INDONESIA:The basement car park at the Metropolitan medical centre was in a state of barely controlled chaos.
Bruised, bloodied and bandaged victims of yesterday's bombing of the Australian embassy were lying on stretchers, slumped in chairs or wandering around, shocked and confused by what had happened to them.
Surrounding them were the remnants of a hospital struggling to cope with the rush of casualties. Bowls of blood-soaked water and bandages congealed with flesh and blood littered the floor.
In one tiny office, the most badly injured were being attached to drips, while in another three bodies had been laid out.
The bloodstained sheets covering them were regularly pulled back for the benefit of the numerous television camera crews swarming through the area. "It's crazy here," said Sri Rudiawati, a nurse. "We have treated more than 50 people in about 45 minutes and still they are coming. I don't know how much longer we can go on like this for."
By the end of the day, staff at the centre, five buildings away from the embassy, would have treated about 100 people. The casualty toll was nine dead and more than 180 injured. Jeri Langi (46), a marketing executive, was gingerly touching the points on his head where shards of glass from his car windows had been embedded.
"I was trying to do a U-turn near the embassy when suddenly I heard a big bang and the whole place blew up," he said. "Then all the glass in the car shattered and the car stopped.
"I cried out, 'God help me!' I thought I was finished. I don't know where the bomb came from, I was so confused." He said he got out of his car into a scene of mayhem. "I saw lots of legs separated [from their] bodies. Hands and arms were also separated. I don't know how many, but it was a lot." Helped by passers-by, Mr Jeri was taken to the nearby hospital. Even though he was one of the first to arrive, he was taken to the car-park because there was nowhere else to put him.
As in all the buildings in the neighbourhood, all the windows in the seven-storey hospital on the side nearest the embassy were blown out. On the road the situation was equally chaotic. The 10-lane Rasuna Said street, one of the two main arteries through Jakarta's business district, was a carpet of broken glass, fallen leaves and branches and the occasional body part.
Thousands of workers from devastated office blocks lined the road, trying to find friends and colleagues from whom they had been separated, unhappy with the police trying to keep them back from the bomb site. "Give me a signal. Give me a signal," Erwien Kurniawan shouted at his mobile phone. "I need to call my wife. I need to tell her I'm OK."
Three Indonesian staff from the embassy were consoling each other. "We're just in such shock," said one of the women, who was shaking. "As I left the building I saw this dead woman under a pile of newspaper. She must have just collected her visa and was leaving the building.
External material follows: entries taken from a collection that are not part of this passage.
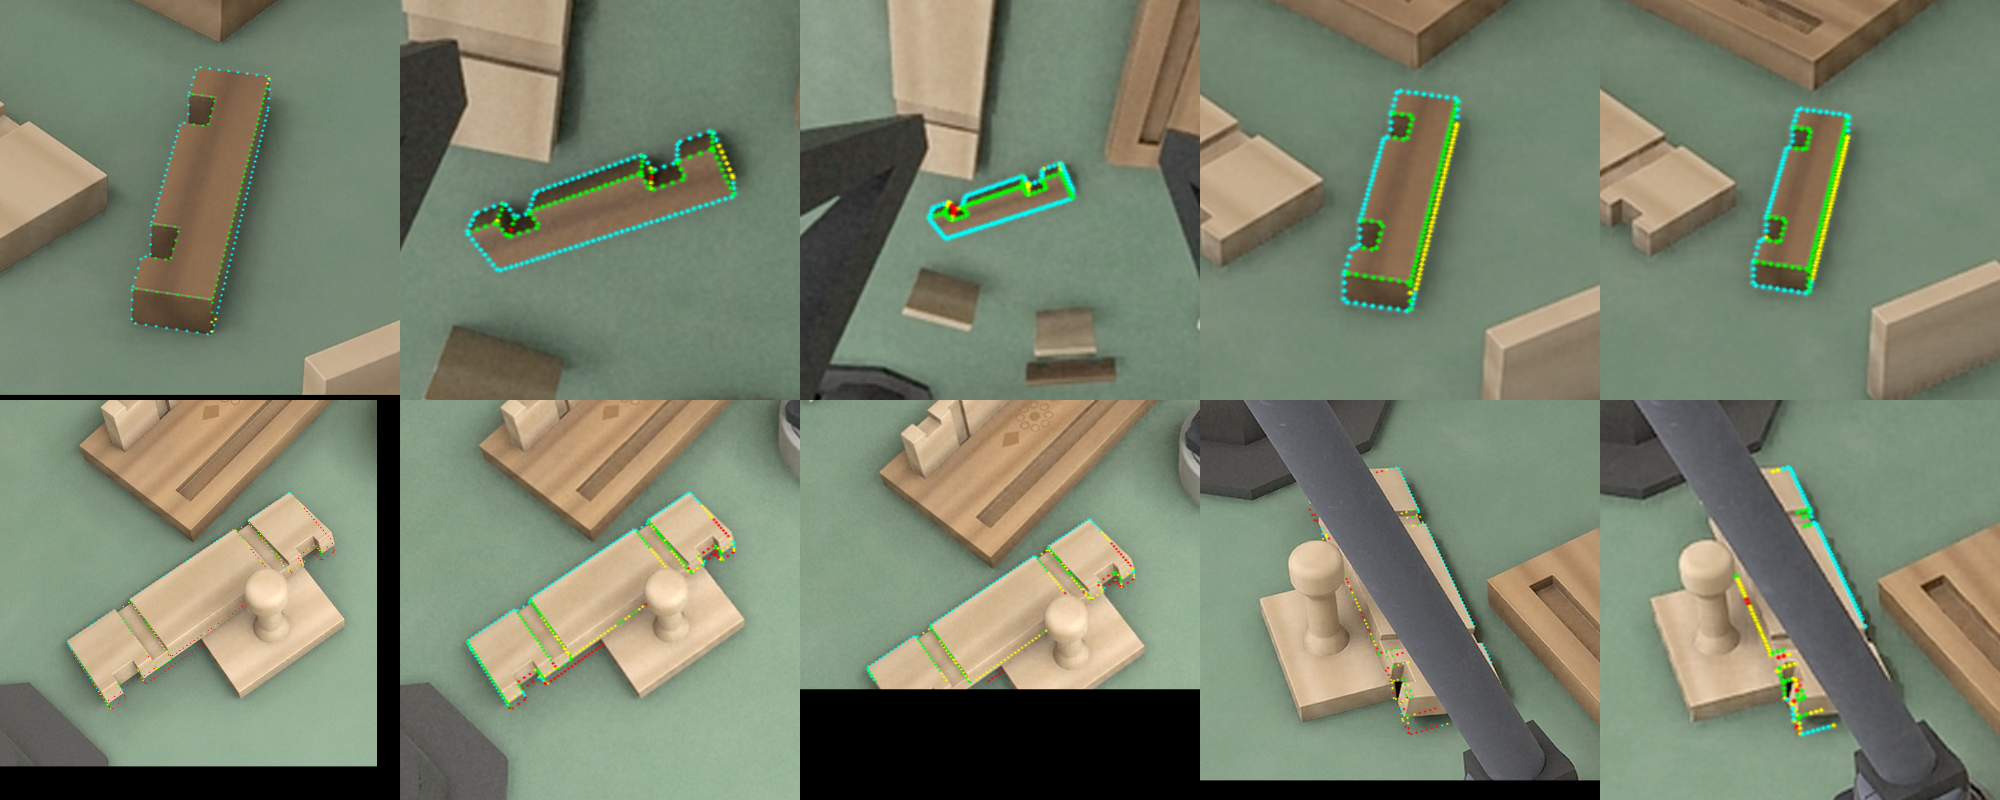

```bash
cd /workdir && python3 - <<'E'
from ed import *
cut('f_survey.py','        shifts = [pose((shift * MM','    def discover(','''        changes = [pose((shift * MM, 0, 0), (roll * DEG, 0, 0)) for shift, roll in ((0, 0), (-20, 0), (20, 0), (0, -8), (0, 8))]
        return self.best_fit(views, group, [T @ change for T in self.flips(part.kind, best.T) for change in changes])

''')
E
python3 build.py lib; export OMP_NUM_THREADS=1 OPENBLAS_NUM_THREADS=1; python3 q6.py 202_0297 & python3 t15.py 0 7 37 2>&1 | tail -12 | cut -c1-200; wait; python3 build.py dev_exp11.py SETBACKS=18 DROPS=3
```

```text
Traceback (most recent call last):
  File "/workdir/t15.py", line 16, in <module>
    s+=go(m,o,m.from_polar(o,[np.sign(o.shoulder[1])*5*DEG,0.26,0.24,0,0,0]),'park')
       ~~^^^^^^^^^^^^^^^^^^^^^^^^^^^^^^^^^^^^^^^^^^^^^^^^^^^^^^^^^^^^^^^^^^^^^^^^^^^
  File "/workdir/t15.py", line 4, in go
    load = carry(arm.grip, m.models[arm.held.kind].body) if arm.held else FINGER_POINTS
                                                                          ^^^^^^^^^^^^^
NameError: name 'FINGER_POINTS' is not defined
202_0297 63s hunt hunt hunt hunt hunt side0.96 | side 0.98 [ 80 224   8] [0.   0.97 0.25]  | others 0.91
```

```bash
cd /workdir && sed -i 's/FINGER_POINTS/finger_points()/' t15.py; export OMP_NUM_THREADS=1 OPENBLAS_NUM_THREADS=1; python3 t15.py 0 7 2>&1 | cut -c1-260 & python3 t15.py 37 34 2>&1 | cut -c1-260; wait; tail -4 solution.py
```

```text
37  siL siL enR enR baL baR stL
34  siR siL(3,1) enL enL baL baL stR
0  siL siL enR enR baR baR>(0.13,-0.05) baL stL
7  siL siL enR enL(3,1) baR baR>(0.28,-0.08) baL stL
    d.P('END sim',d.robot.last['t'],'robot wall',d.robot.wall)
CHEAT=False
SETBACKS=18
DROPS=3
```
"Next to her was her young son, crying like crazy. I don't know how come she died and he survived. Maybe she shielded him from the blast." Perhaps the luckiest of the survivors were Suri Rahayi (28) and Budi Hariyanto (30), who had just left the embassy compound after collecting visas.
"We were perhaps 10 steps from the gate when I saw this flash of light, and so we immediately threw ourselves to the ground," Ms Suri said. "That saved our lives, because there was then this huge explosion and bits of glass up to a metre long started falling. It was like rain." Mr Budi said: "After the explosion we got up and ran for safety."